1989 – Samedi après-midi. Mon père s’affaire à poser un néon au-dessus d’un tableau peint par mon frère sur la cloison séparant la salle à manger du couloir d’entrée. Ce dernier représente notre maison. Bientôt, le bruit du tournevis cède la place à divers termes peu flatteurs, brisant ma concentration plongée dans une copie double. Oui, car mine de rien, moi aussi j’ai du boulot et une fois de plus ce dernier me motive au plus haut point: Rédaction libre pour le cours de français. Au-dehors, le ciel s’assombrit, l’orage nous prévient de sa venue via quelques coups de tonnerre lointains, étendant par la même occasion son ombre sur la grande table recouverte d’une toile cirée où se mélangent affaires scolaire et outils.
Je lève la tête, l’entreprise de mon paternel semble peu fructueuse, le néon est de travers mais je n’ose rien dire ne souhaitant pas perdre le fil de mon inspiration. Une fois de plus je décide de mettre en avant le personnage d’un jeu Amstrad CPC: Artura édité par Gremlin Software et que j’ai eu via la compilation « 12 jeux fantastiques ». Pour moi, c’est sûr, avec cette aventure mêlant médiéval et fantastique je suis obligé d’avoir une bonne note! J’aime beaucoup ce jeu et en écrivant je revois les phases de voyages avec les runes amassées. Albion devient ma patrie le temps de quelques pas avec Artura, partie à la recherche de Nimue, apprentie de Merdyn, soustraite à ce dernier par la vile Morgause. Bien entendu, la musique de Ben Daglish contribue fortement à l’ensemble, je ne me lasse pas de l’écouter d’autant que je suis désormais possesseur d’un Amstrad CPC 6128 et bénéficie de la rapidité du chargement disquette.
Je n’ai jamais atteint la fin du jeu, n’étant pas très à l’aise avec la conception de cartes, je me perdais au fil des allées tantôt verdoyantes, tantôt enténébrés. J’étais avant tout envoûté par l’ambiance du soft, ses graphismes, l’apaisement qu’il me procurait, ses sons. J’avais réussi à collecter quelques runes mais pas suffisamment pour trouver et défaire Maurgause, demi-sœur d’Artura fils de Pendragon. Perdu en mes pensées, la satisfaction de mon père quant à son travail achevé bouscule définitivement ma torpeur et détache mon regard des quelques lignes en cours d’écriture. Le néon est enfin fixé, alimenté par une prise que l’on branche. La lumière émise est trop crue pour le tableau mais je réserve mon opinion pour le silence, me contentant d’un vague sourire. Et puis ma rédaction attends toujours sa suite, son épilogue et de mémoire, Artura sauvera Nimue en touchant un cristal mystérieux une fois Morgause déchue. Au-dehors, l’orage semble avoir changé de camp, se dispersant au grès d’une luminosité indécise d’automne, souffle les feuilles jaunies qui virevoltent en habillant temporairement les champs. Un peu plus tard je couche les derniers mots de « mon œuvre » dont je suis fier, achevant ainsi les devoirs du lundi.

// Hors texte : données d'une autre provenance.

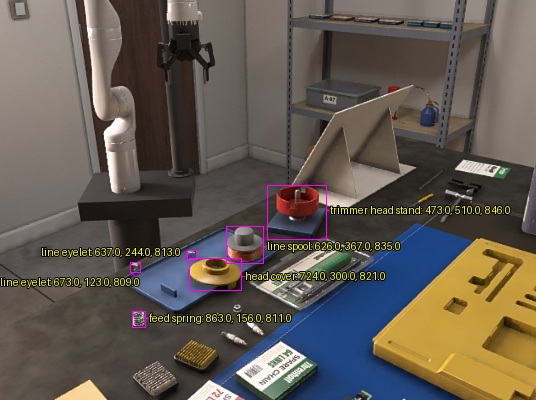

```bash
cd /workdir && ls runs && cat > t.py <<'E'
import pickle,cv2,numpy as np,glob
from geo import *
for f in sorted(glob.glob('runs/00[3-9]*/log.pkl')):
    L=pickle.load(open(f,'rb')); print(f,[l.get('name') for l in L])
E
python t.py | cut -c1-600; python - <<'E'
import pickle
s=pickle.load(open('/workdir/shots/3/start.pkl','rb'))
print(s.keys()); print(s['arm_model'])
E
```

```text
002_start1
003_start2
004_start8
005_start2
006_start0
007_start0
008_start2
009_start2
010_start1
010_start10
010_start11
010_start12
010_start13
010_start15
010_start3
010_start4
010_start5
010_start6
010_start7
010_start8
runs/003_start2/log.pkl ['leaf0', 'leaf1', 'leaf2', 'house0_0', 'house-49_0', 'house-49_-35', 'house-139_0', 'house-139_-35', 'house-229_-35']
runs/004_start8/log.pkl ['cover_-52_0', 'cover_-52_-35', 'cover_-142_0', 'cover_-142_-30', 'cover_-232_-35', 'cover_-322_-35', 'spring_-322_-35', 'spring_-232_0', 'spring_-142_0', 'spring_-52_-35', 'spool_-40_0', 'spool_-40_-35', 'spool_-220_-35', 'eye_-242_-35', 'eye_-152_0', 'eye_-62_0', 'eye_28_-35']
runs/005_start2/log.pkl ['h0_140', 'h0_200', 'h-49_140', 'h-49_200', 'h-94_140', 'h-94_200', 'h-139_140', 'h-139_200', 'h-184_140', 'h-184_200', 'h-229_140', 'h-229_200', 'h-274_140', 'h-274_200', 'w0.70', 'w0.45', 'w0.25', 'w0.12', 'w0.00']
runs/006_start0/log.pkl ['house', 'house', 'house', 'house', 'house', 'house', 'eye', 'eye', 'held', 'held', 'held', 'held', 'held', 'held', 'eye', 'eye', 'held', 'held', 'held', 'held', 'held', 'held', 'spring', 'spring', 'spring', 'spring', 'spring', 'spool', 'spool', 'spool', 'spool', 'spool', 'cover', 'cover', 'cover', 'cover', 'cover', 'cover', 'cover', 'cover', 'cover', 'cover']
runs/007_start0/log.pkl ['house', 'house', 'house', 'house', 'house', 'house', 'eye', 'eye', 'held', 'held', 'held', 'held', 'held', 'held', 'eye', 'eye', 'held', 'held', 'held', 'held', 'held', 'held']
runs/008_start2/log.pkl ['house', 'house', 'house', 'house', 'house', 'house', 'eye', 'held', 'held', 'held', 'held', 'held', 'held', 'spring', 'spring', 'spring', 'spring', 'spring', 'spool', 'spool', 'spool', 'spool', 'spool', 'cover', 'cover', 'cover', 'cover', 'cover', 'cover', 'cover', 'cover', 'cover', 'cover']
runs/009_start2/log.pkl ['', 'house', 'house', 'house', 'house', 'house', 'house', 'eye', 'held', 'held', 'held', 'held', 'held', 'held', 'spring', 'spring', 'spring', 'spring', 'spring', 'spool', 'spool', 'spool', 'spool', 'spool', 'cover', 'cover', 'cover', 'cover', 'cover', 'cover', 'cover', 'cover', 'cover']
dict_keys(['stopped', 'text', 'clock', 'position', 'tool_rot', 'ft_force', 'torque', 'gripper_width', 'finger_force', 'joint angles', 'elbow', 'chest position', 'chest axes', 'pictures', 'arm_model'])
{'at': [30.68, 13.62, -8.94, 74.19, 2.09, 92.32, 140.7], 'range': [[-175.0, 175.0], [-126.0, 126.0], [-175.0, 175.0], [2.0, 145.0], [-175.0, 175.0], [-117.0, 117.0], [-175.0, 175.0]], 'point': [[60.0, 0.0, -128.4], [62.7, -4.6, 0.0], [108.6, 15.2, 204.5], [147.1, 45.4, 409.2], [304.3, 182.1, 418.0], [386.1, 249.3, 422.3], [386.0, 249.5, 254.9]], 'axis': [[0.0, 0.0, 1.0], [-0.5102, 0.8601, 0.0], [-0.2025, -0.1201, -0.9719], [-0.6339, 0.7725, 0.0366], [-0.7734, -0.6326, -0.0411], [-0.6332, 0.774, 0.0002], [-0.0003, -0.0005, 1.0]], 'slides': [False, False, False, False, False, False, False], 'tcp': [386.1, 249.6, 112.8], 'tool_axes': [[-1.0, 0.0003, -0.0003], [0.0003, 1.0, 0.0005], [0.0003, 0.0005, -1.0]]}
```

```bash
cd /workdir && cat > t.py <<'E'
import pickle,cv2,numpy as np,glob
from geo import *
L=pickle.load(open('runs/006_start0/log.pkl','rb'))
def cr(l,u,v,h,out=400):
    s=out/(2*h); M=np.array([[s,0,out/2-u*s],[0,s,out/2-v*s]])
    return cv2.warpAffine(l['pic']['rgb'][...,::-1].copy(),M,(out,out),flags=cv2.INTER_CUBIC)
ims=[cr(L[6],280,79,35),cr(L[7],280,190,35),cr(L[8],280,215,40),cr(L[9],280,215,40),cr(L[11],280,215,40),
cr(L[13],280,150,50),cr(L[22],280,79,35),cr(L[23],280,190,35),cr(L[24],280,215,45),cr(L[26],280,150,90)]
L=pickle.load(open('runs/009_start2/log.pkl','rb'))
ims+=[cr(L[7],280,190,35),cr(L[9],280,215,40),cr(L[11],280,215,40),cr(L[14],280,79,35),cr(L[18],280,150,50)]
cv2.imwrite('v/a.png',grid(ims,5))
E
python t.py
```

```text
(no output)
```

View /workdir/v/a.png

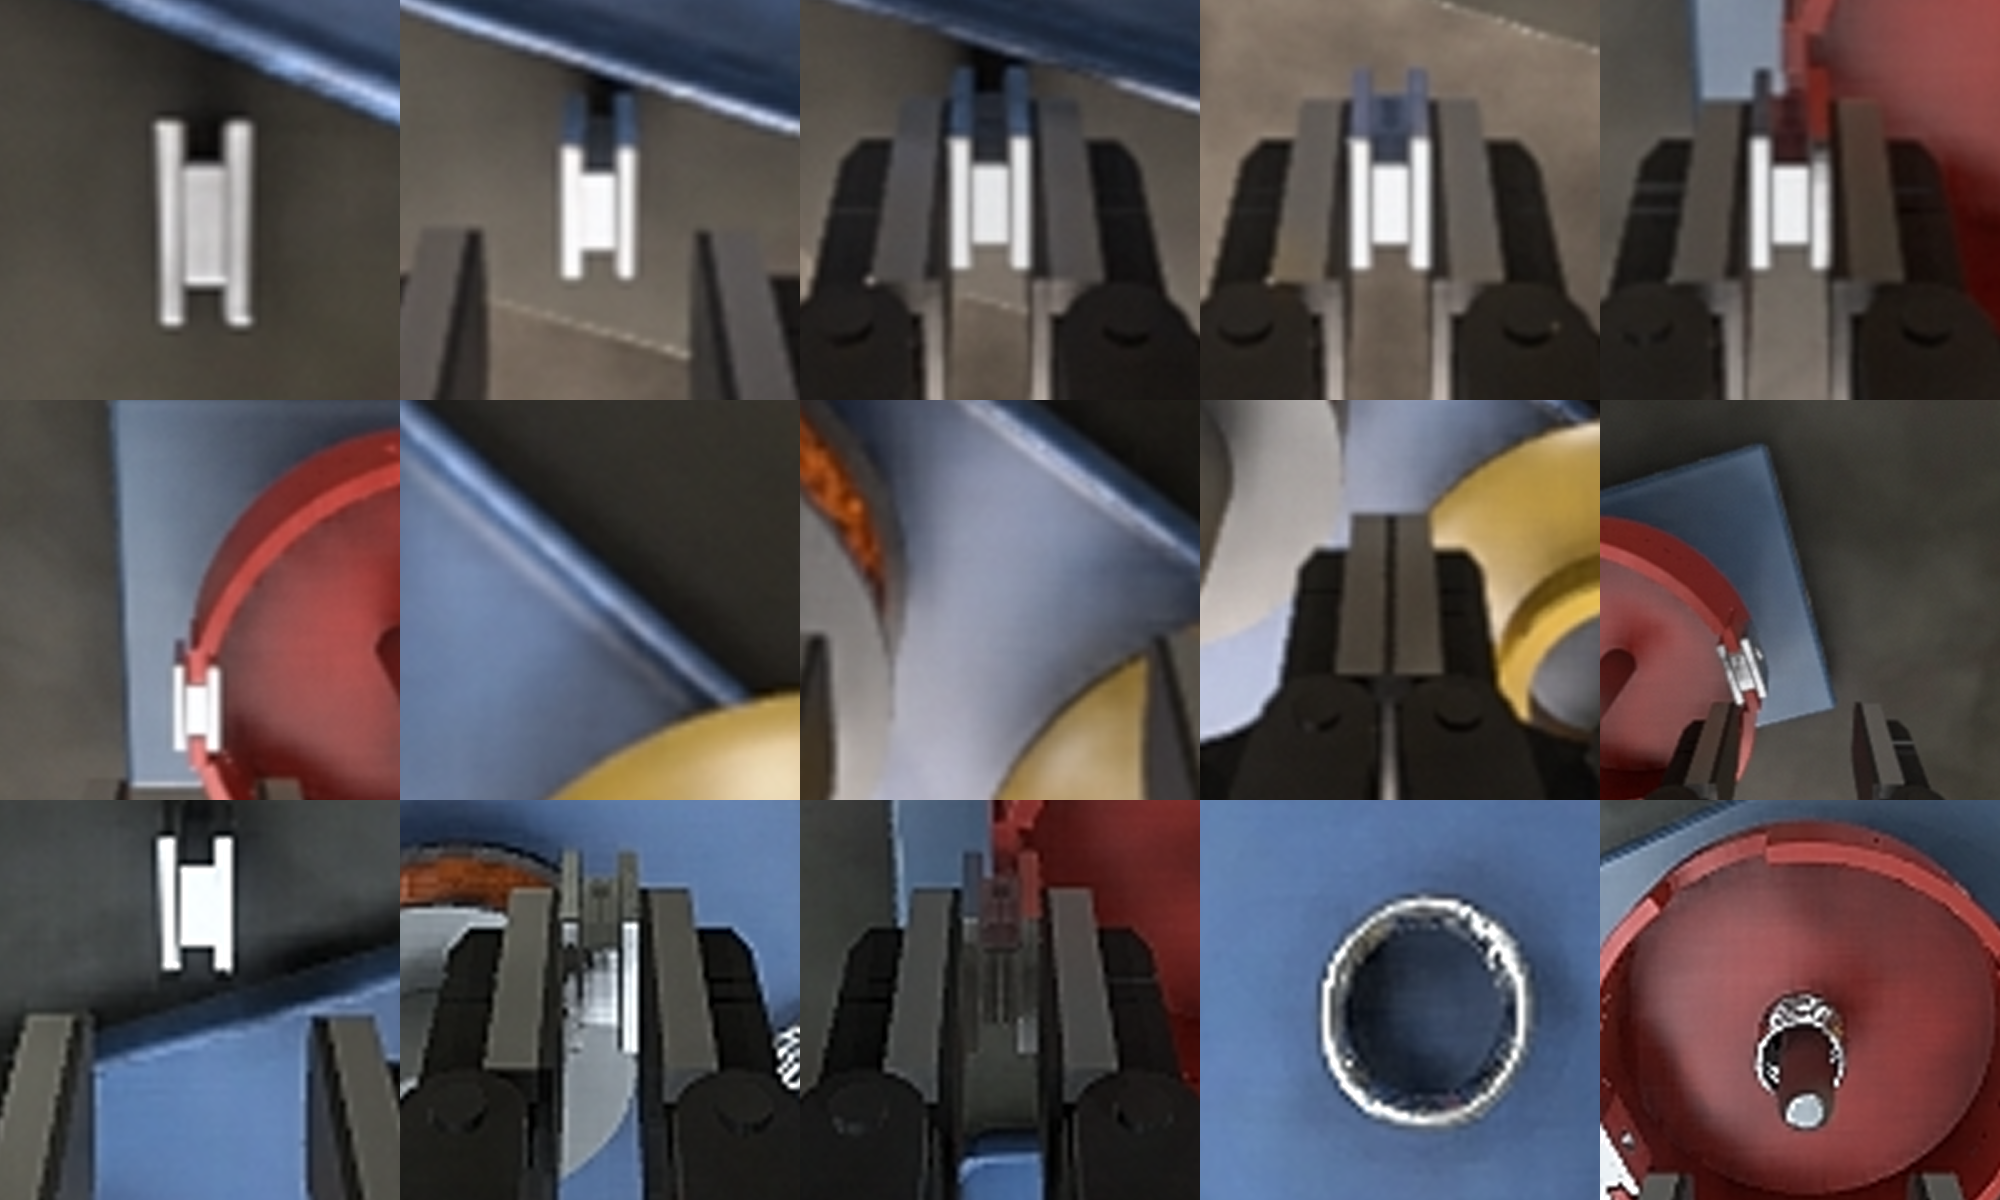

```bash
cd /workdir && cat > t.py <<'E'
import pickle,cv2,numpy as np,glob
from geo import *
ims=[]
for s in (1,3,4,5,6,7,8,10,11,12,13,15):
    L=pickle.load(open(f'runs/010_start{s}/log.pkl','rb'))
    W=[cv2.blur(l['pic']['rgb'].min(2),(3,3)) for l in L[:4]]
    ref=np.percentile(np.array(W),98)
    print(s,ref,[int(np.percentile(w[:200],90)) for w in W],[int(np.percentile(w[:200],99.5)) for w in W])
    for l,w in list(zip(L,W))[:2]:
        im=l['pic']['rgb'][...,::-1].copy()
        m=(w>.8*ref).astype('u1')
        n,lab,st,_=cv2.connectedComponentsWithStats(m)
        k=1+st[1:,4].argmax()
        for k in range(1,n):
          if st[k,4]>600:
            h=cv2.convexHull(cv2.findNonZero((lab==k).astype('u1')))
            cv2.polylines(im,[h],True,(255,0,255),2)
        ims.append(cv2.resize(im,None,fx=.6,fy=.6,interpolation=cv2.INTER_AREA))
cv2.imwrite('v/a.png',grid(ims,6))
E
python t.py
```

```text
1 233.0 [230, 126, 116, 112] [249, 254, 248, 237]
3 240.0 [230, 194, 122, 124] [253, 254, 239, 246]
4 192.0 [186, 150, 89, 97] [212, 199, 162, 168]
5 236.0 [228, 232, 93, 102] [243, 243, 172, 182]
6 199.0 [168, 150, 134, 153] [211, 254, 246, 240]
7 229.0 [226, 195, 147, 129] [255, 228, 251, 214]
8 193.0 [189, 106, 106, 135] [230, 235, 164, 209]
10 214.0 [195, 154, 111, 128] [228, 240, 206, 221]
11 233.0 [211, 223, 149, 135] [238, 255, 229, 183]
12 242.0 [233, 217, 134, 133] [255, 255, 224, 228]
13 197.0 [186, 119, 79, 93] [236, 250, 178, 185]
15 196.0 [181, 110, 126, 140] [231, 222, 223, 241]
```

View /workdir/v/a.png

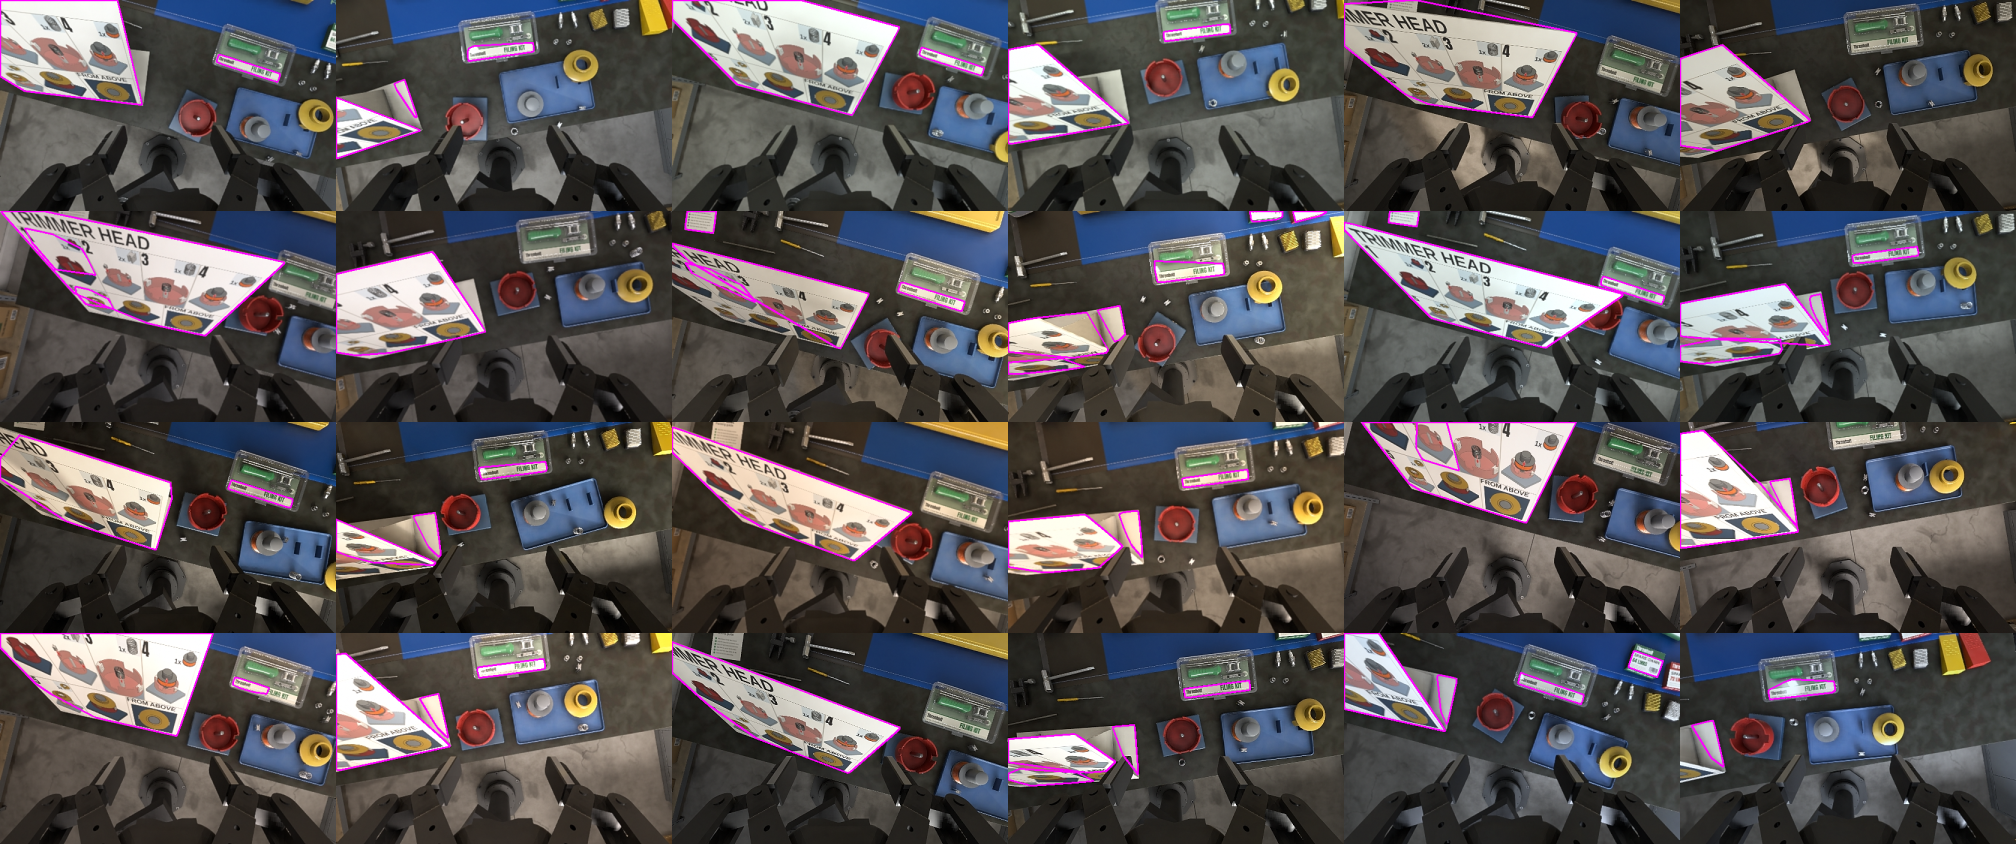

Quelques temps après, ma copie m’est rendu et l’enseignement que je reçu ce jour se transformait en une leçon d’humilité: 14/20. J’étais un peu déçu, néanmoins, après toutes ces années, je me dis que le souvenir gardé de cette après-midi de 1989 n’a pas besoin de note…
Ma curiosité m'a amené sur ton blog, et je trouve que tu as un certain talent pour l'écriture, serais-tu prof de français !? :)
RépondreSupprimerTu serais même en mesure de faire un livre, quant à ta rencontre avec l'Amstrad, comme un voyage initiatique pour le lecteur, un parcours formidable, lié à ton évolution et ton rapport à cette machine à travers les âges....
Merci pour ton commentaire! Non, je ne suis pas prof de français, loin de là, j'essaye juste de faire attention à mon orthographe, grammaire, mais je sais que des fautes sont encore disséminées dans mes articles:) .Même si le monde de l'écriture m'interpelle depuis longtemps, je ne pense pas être en mesure d'écrire un livre. Encore merci, à bientôt.